Precision Medicine in Parkinson's Disease: From Genetic Risk Signals to Personalized Therapy

Abstract

Understanding the pathophysiology and genetic background of Parkinson's disease (PD) increases the likelihood of developing effective disease-modifying therapeutic strategies. In particular, the discovery of genetic variants causing or increasing the risk for PD has contributed to refining the clinical, biological, and molecular classification of the disease and has offered new insights into sporadic forms. It is even more evident that specific genetic mutations can show different responses to pharmacological and device-aided therapies. To date, several agents acting on multiple PD-causing pathogenic pathways have been tested as disease-modifying strategies, with disappointing results. This may be caused by the recruitment of PD populations whose underlying molecular pathophysiology is heterogeneous. We believe that an effective model of personalized medicine must be prioritized in the near future. Here, we review the current therapeutic options under clinical and preclinical development for PD and discuss the key pending questions and challenges to face for successful clinical trials. Furthermore, we provide some insights into the role of genetics in guiding the decision-making process on symptomatic and device-aided therapies for PD in daily clinical practice.
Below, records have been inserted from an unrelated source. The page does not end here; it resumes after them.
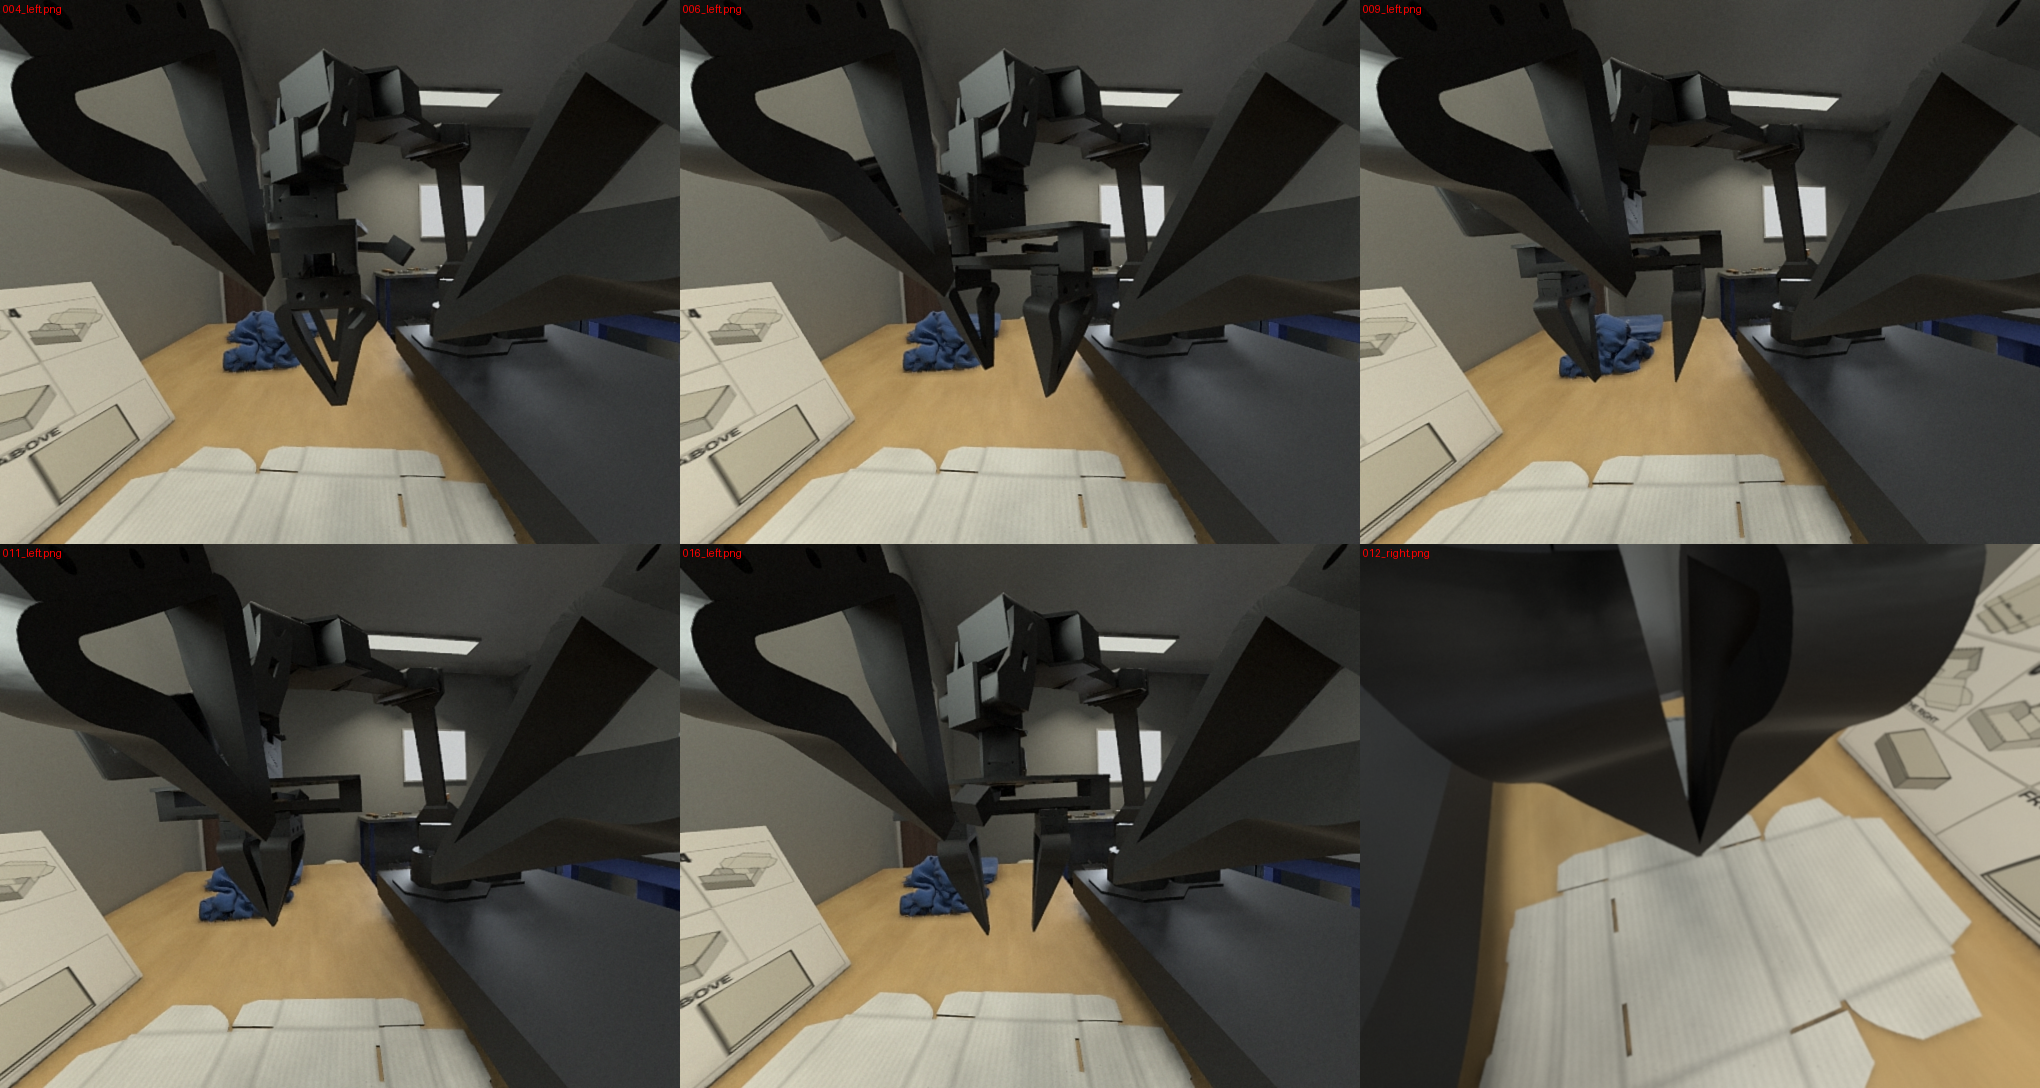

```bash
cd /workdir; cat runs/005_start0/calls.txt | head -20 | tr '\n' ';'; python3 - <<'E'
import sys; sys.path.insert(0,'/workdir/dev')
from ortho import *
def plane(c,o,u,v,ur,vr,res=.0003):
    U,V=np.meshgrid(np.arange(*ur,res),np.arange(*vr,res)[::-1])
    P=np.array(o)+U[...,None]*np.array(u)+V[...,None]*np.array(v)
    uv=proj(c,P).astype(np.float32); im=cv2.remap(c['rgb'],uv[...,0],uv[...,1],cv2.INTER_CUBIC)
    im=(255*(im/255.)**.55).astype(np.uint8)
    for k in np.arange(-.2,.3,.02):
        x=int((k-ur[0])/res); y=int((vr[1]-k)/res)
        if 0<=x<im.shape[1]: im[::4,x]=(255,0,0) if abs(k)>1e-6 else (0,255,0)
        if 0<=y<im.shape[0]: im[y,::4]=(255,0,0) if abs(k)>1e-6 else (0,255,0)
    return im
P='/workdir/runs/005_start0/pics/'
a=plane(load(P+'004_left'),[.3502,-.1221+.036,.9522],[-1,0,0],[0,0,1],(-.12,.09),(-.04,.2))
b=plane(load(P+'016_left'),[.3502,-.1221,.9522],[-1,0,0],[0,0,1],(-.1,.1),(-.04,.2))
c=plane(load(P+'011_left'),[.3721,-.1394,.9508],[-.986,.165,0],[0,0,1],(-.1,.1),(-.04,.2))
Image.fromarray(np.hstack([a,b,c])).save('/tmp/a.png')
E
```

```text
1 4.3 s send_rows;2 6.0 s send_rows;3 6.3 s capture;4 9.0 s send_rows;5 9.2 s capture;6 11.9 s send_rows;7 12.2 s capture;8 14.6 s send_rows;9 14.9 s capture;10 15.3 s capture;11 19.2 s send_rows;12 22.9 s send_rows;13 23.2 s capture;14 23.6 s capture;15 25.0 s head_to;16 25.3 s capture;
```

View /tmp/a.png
Keywords: GBA; Parkinson’s disease; disease-modifying therapy; genetics; precision medicine.

Figure 1

Implicated pathways for α-syn toxicity. (A). Cellular pathways in healthy subjects and PD patients are shown. In PD, there is a disfunction of clearance mechanisms based on autophagia and lysosomal activity leading to an accumulation of aggregated protein, which impair these homeostatic mechanisms promoting protein aggregation. In PD, endoplasmic reticulum and mitochondrial functions are impaired. In turn, pathological α-syn aggregates interact with several cellular proteins and functions, causing synaptic dysfunction and neurodegeneration. (B). Cellular pathways potential targets of disease-modifying therapeutic strategies. [35].

Figure 2

Summarized LRRK2 targeting strategies. LRRK2 dysfunction induces an increase in kinase activity, influencing PD development. Inhibition of LRRK2 kinase activity could prevente or restore several impaired cellular processes (see the text for details). Cross: blocked pathwas; full arrow: promoting activities; dashed arrow: final effect of the strategies. From [145].